2.2 La nation : un espace libre de marché s’autorégulant
 
     L’idée libérale de la société inaugure une nouvelle saisie de la réalité socio-politique. L’arithmétique politique classique en vigueur depuis les monarchies et avant Smith amalgamait sur un seul territoire les espaces politique, militaire, juridique et économique en vue de les homogénéiser dans un espace unique sur lequel un despote exerce son empire. Une confusion était entretenue entre des concepts tels que l’Etat (espace politique), le territoire (espace militaire), la nation (espace culturel) et le marché (espace économique).
Smith fait éclater cette homogénéité en dissociant les uns des autres ces divers espaces. L’arme affectée à cette fin est la définition de la nation comme un espace fluide de libre échange, un espace non limité dans ses dimensions, à la fois inférieur et supérieur aux frontières préalablement fixées par l’organisation politique et la contingence de la nature. Disons plus exactement que l’économie est  déterritorialisée et la nation qui, jusque-là était une catégorie politico-idéologique trouve, dans l’arsenal conceptuel de Smith, une effectivité économique[13].
 
L’échange commercial est le seul nœud d’unification de divers espaces différentiels et l’ « homo oeconomicus » engendré opère sur un espace abstrait et non plus dans un Etat-nation délimité par quelque repère géographique que ce soit.
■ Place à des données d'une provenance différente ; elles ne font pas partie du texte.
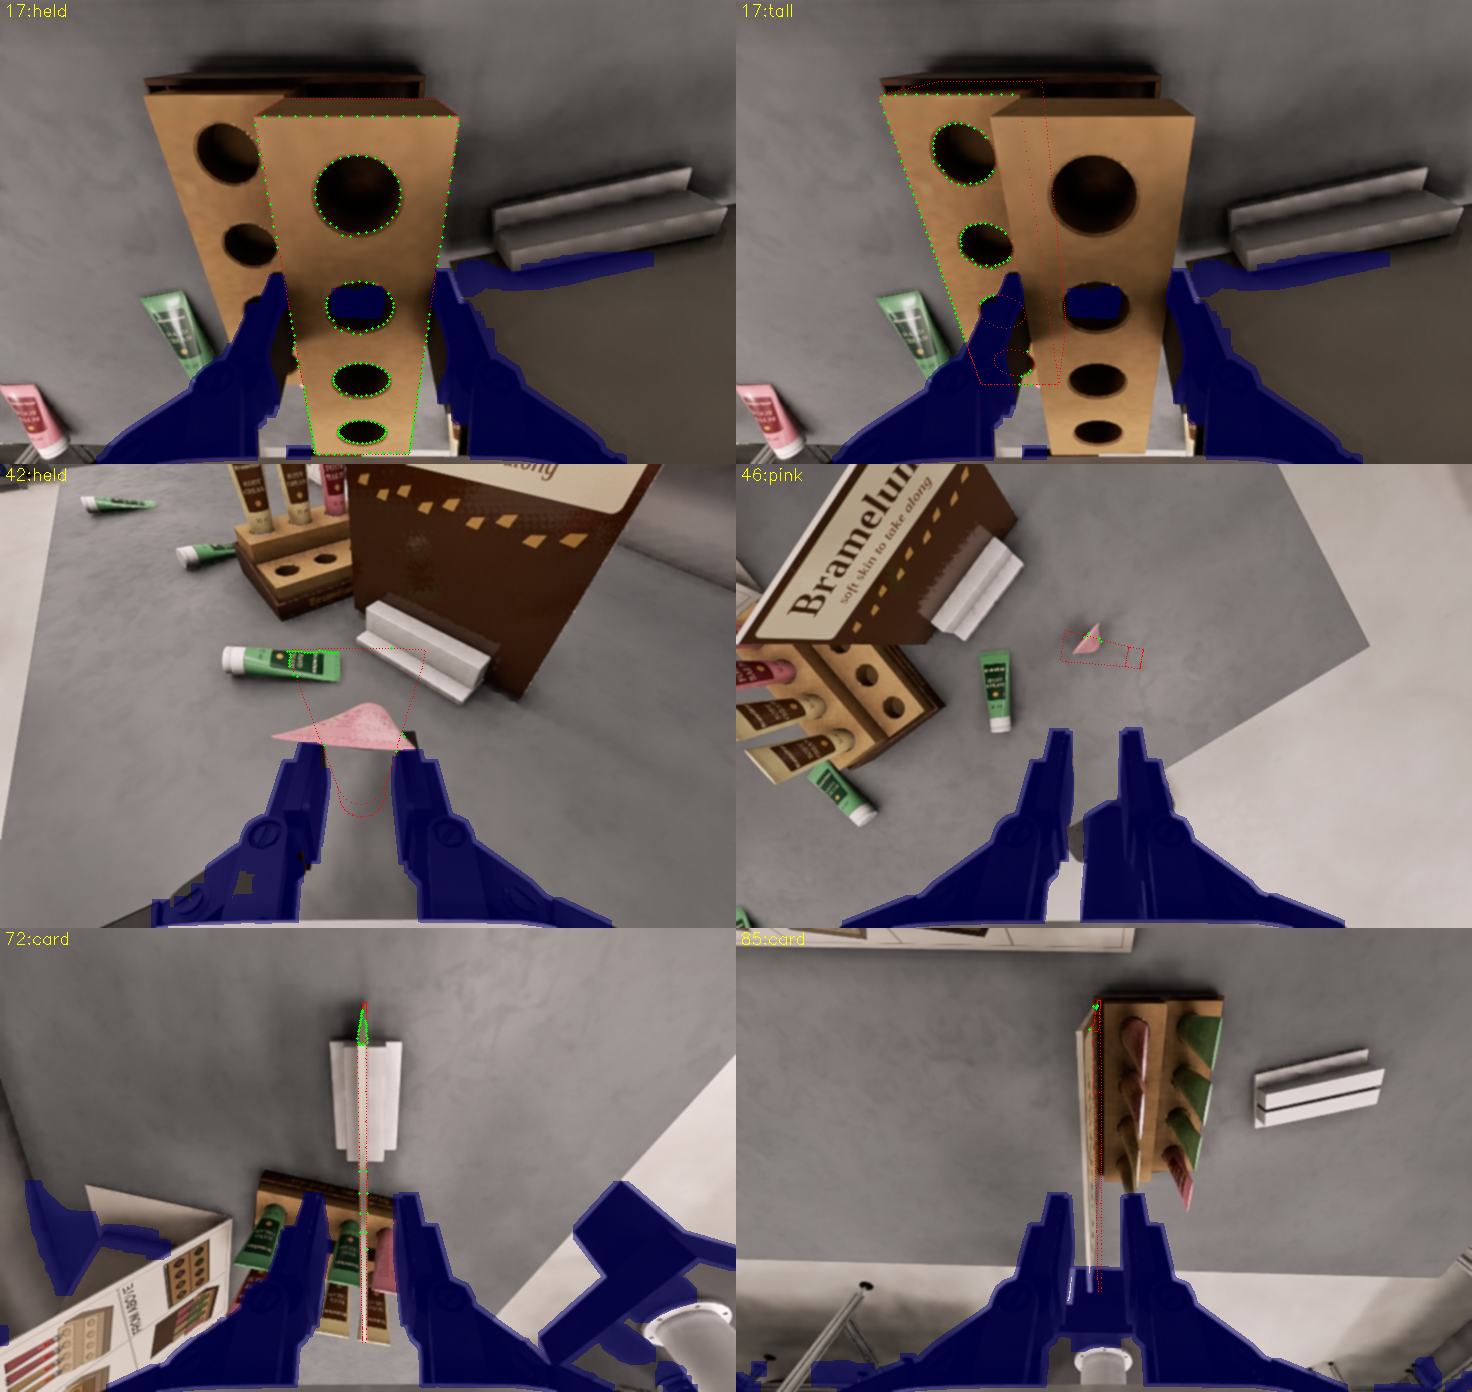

La société, mieux, le monde tout entier, dirait-on aujourd’hui, est un marché, « un espace naturel d’échange »[14].
           
En effet, par marché, il faut essentiellement entendre le lieu théorique où se rencontrent et se confrontent librement l’offre et la demande[15]. Dans ce cas, le marché devient non seulement le lieu libre où l’on vend et achète des marchandises, mais aussi un espace autorégulé où l’offre et la demande s’égalisent librement en se confrontant. Et tout l’espace planétaire devient un marché, une  patria communis  où interagissent et s’interchangent des sujets aux intérêts divers et complémentaires.
  
Pour Smith, le marché peut jouer le rôle d’opérateur de rapports d’harmonie entre les différents individus commerçants. Il peut dans ce cas se substituer à l’Etat, au contrat social et créer la cohésion de la société, même s’il ignore les relations de pouvoir impliquées dans ce phénomène de régulation[16].
 
L’Etat, dans ce cas, reste pur, exempt de toute souillure de l’économique, lieu où grouillent les intérêts divergents des personnes. A la tutelle étatique, Smith oppose la possibilité d’un mode d’organisation et d’ordonnancement largement indépendant de toute forme d’autorité. Les seuls prix qui procèdent des échanges entre individus libres (sur un marché également libre) dirigent les relations de milliers d’individus qui ne visent chacun que son intérêt. Il n’y a pas pour cela besoin d’une direction centrale, l’Etat, « Dieu le père ». Le marché constitue à lui seul un ordre régulateur du social sans législateur avec le plus impersonnel des supports économiques : l’argent. Mû uniquement par les impératifs du marché, l’homme devient ainsi un individu-roi, individué et individualiste. L’intérêt privé devenant son seul idéal, une seule conclusion logique en découle : une vision tronquée des rapports sociaux qui se réduisent à des rapports de force, à des rapports de lutte opposant des individus avides de s’approprier des biens matériels et de maximiser leurs profits. Cette nouvelle vision engendre, à notre avis, un phénomène inédit : l’économisme, une vision fondée sur la conception du « moi sans engagement et sans attache » qui nous rend « individualistes, enfermés, isolés, (…) »[17].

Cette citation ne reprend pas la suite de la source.